NEW DELHI: The chief of India’s main opposition party has stirred controversy by saying the English language is hurting the country and its rich culture.
Rajnath Singh, president of the Bharatiya Janata Party (BJP), said widespread use of English has stymied growth of Sanskrit, an ancient and ceremonial language mostly restricted to Hindu religious texts.
“The English language has caused a great loss to the country. We are losing our language, our culture as there are hardly any people who speak Sanskrit now,” Singh was quoted as saying by the Times of India newspaper yesterday.
Rival political leaders and analysts slammed Singh’s comments, made on Thursday, as “regressive”.
“Rajnath Singh’s deliberate yet bizarre, regressive statement on English confirms that the BJP lives in the Jurassic Age,” political analyst Sanjay Jha wrote on Twitter.
The ruling Congress party said Singh’s comments reeked of hypocrisy.
“On one side, their (political) vision document is outsourced to people who don’t speak any language other than English. Is this medievalism or hypocrisy?” said Congress spokesman Manish Tewari.
“English represents, for most Indians, the language of opportunity, while their mother tongues are often the language of expression,” the Times of India said in a front-page report.
“The BJP chief should see English as cause for celebration rather than mourning,” the English-language daily said.
The BJP president yesterday said he had nothing against learning English and expressions in that language.

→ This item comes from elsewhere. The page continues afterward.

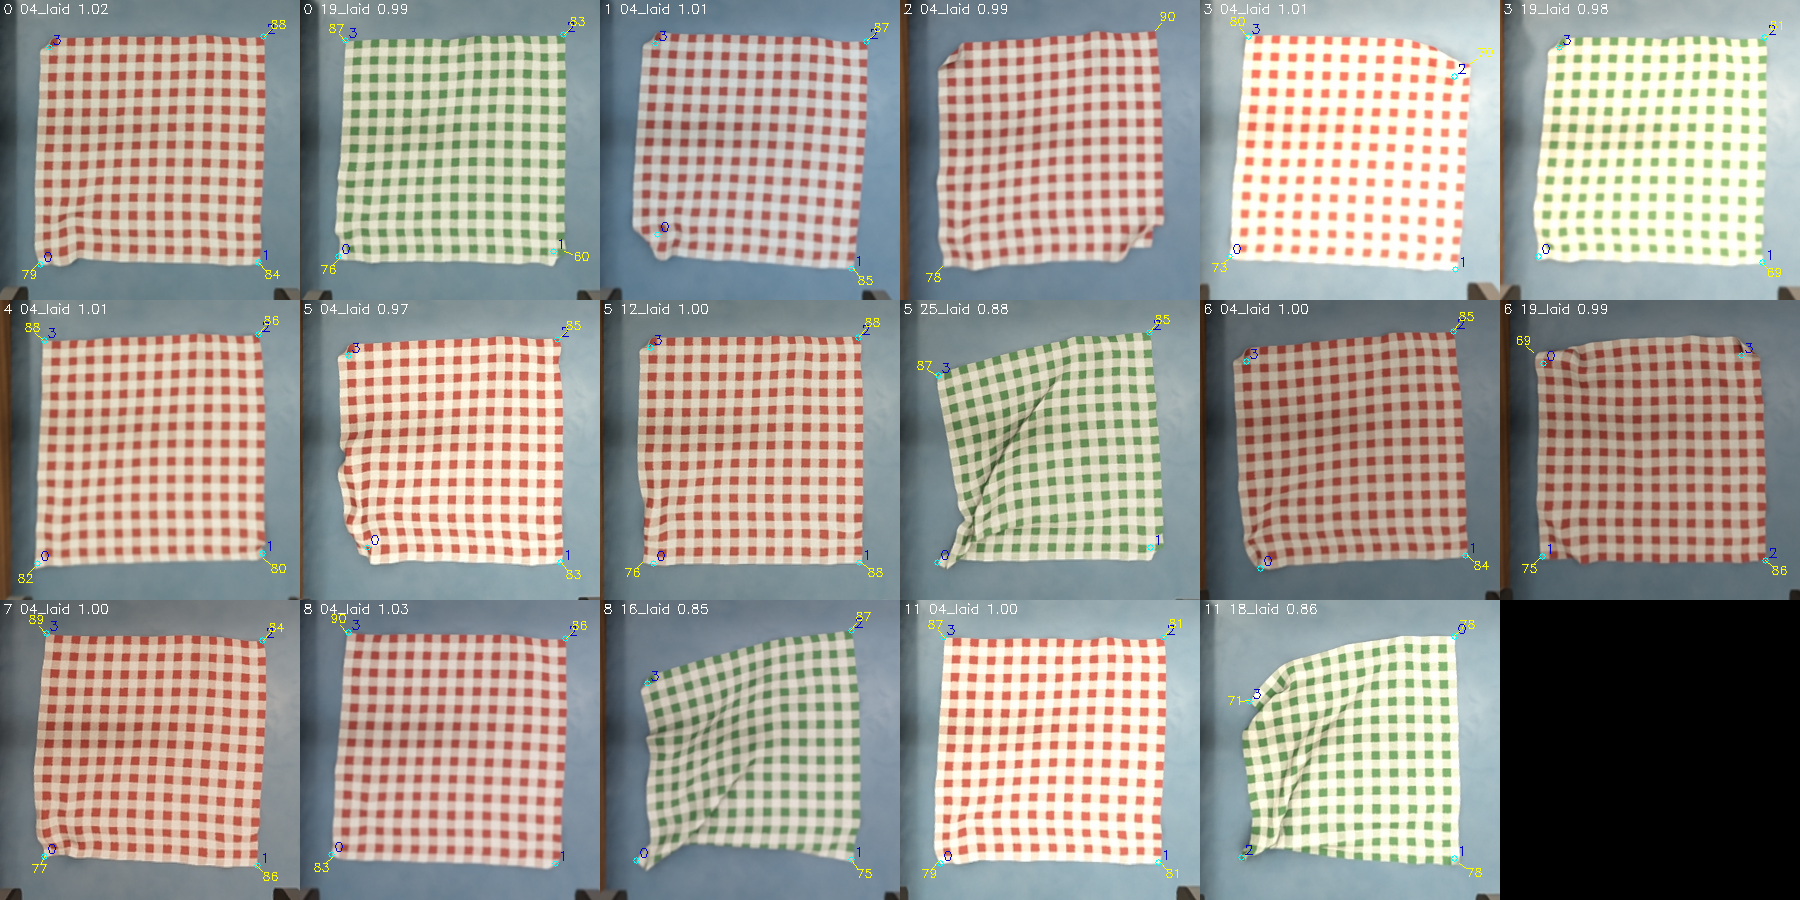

Writing on Twitter, he urged people to watch a video recording of his nearly 17-minute speech at Delhi’s Constitution Club, during a function to highlight the importance of the cow.
Although he says in the video that there was nothing wrong in learning or communicating in English, he adds that a problem arises when people get Anglicised and feel proud of carrying English books while travelling by air or train.